I have no idea where she got $60 trillion, except out of her own ass. I did find one article that claimed all of Sanders’s proposals put together — including the Green New Deal, free college, reducing homelessness and writing off medical debt — would come up to $60 trillion over ten years. The same article says the estimated cost of Medicare for All “ranges from just less than $31 billion (from the nonpartisan Committee for a Responsible Federal Budget) to $34 trillion (from the center-left Urban Institute).”

But, peeps, the high estimate of $34 trillion in ten years is less than we’re spending now on the system we’ve got. That’s what nobody ever gets to say without being talked over. According to the Centers for Medicare and Medicaid Services, “U.S. health care spending grew 4.6 percent in 2018, reaching $3.6 trillion or $11,172 per person.” That’s $36 trillion over ten years, in both public and private spending, even assuming costs don’t keep going up. Medicare for All would not be in addition to that spending; it would replace that spending. More would be paid by taxes; less would be out of pocket. The burden on individuals, especially lower income individuals, would be reduced, and unlike the system we have now, everyone would be covered.  For less money than we’re spending now.

This is why the debates make me crazy.

Sanders cited a Lancet study saying that the U.S. would save a ton of money by moving to Medicare for All. Here is the study. It’s a real study, it’s in Lancet, it says what Bernie says it says. Maybe the study is screwy; I have no way to judge. Here is a Washington Post article about the study that analyzes it and seems to think it’s legit, although there are a great many variables and a great many ways costs can be determined. Anyone who claims that he has THE real true cost is a moron.

See also: Universal Health Care: We’re Already Paying for It. We’re Just Not Getting It and Health Insurance Is a Racket.

But yes, I would love it if there were some way to have challenged Amy Klobuchar on where the bleep she got $60 trillion for Medicare for All, and to verify that yes, there is a Lancet study that says what Sanders says it says.

Another point of contention that came up before I changed channels was Pete Buttigieg’s sources of funds. Sanders said that Buttigieg’s campaign had gotten funding from more than 50 billionaires. Buttigieg took great umbrage at this and said that it’s “untrue about my campaign. The idea that most of my campaign is funded by billionaires.” Which isn’t exactly what Bernie said, but never mind.

I went to Open Secrets. Open Secrets says that Buttigieg had received more money from large donations (56 percent) than from small ones (43 percent). But I don’t know about the 50 billionaires. A Forbes magazine article from December named 40 billionaire Buttigieg backers, not 50. If someone else wants to dig deeper into this, be my guest; it may be in public FEC data. (Bernie, by contrast, has received 55 percent of his contributions from small contributors and 35 percent from large ones, Open Secrets says.)
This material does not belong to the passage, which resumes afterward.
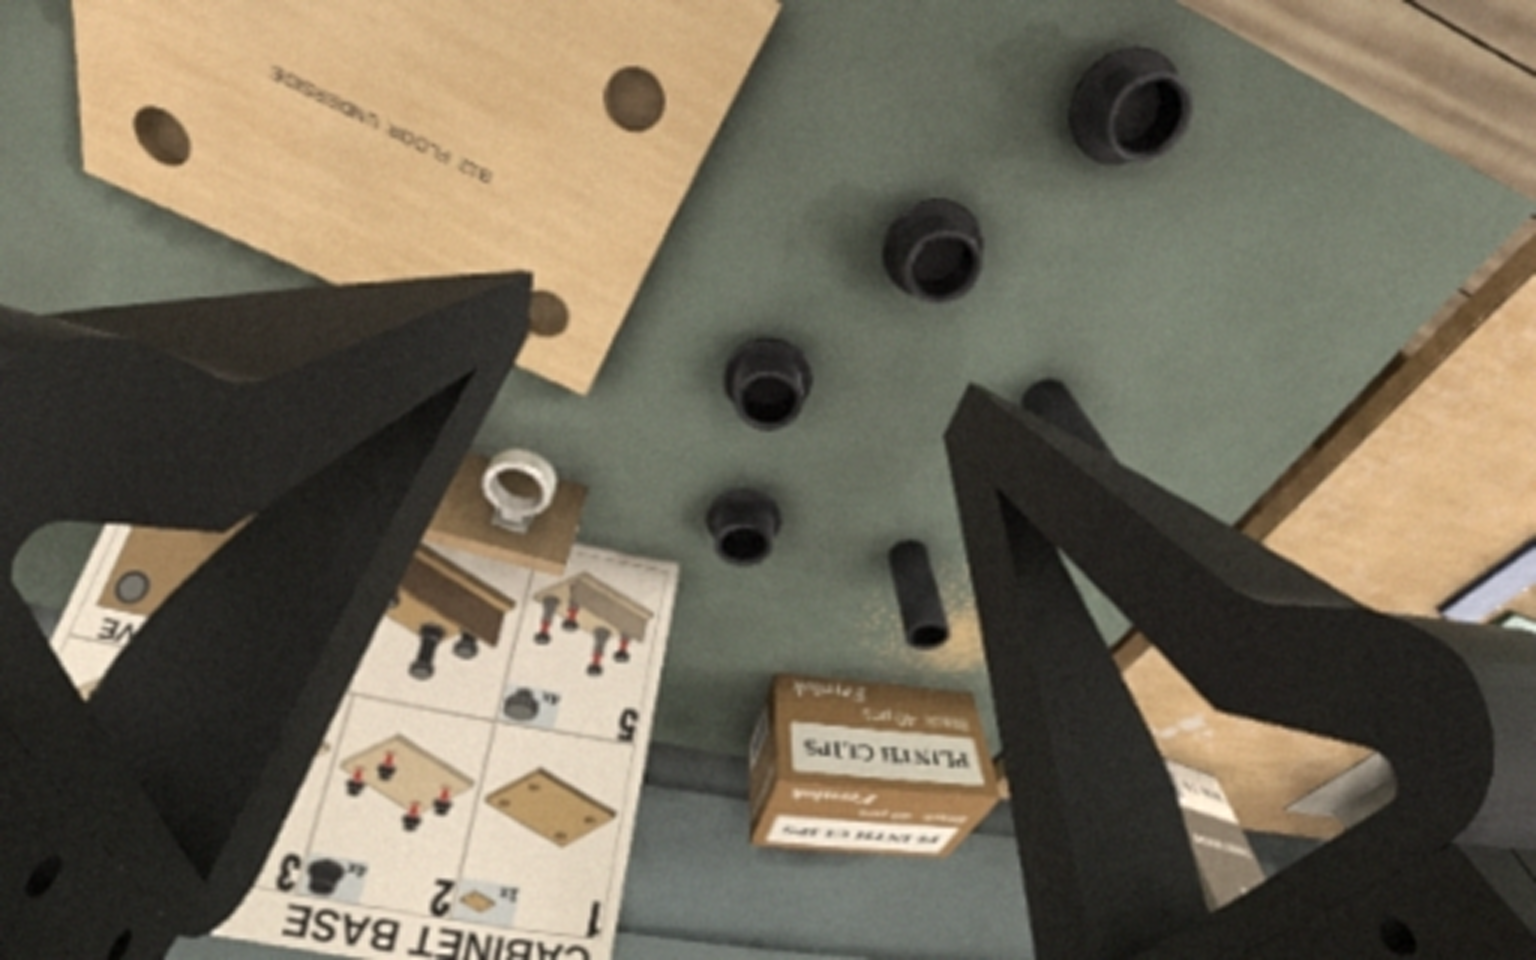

So yes, I’d say that something needs to be done to discourage candidates from making false claims about the other candidates, because this happens every election, and it just confuses people. If the candidates knew they would be fact checked in real time, it would certain help keep them more honest.

However — going back to the 2016 New York Times series, Cenk Uygur wrote,

The real problem is that the candidates are not challenged on the substance of their arguments. And the fault there, unfortunately, lies with the moderators. The party machines demand they not challenge the candidates, and those moderators who dare to do so don’t return to the debate stage.

I believe there’s a lot of truth in that.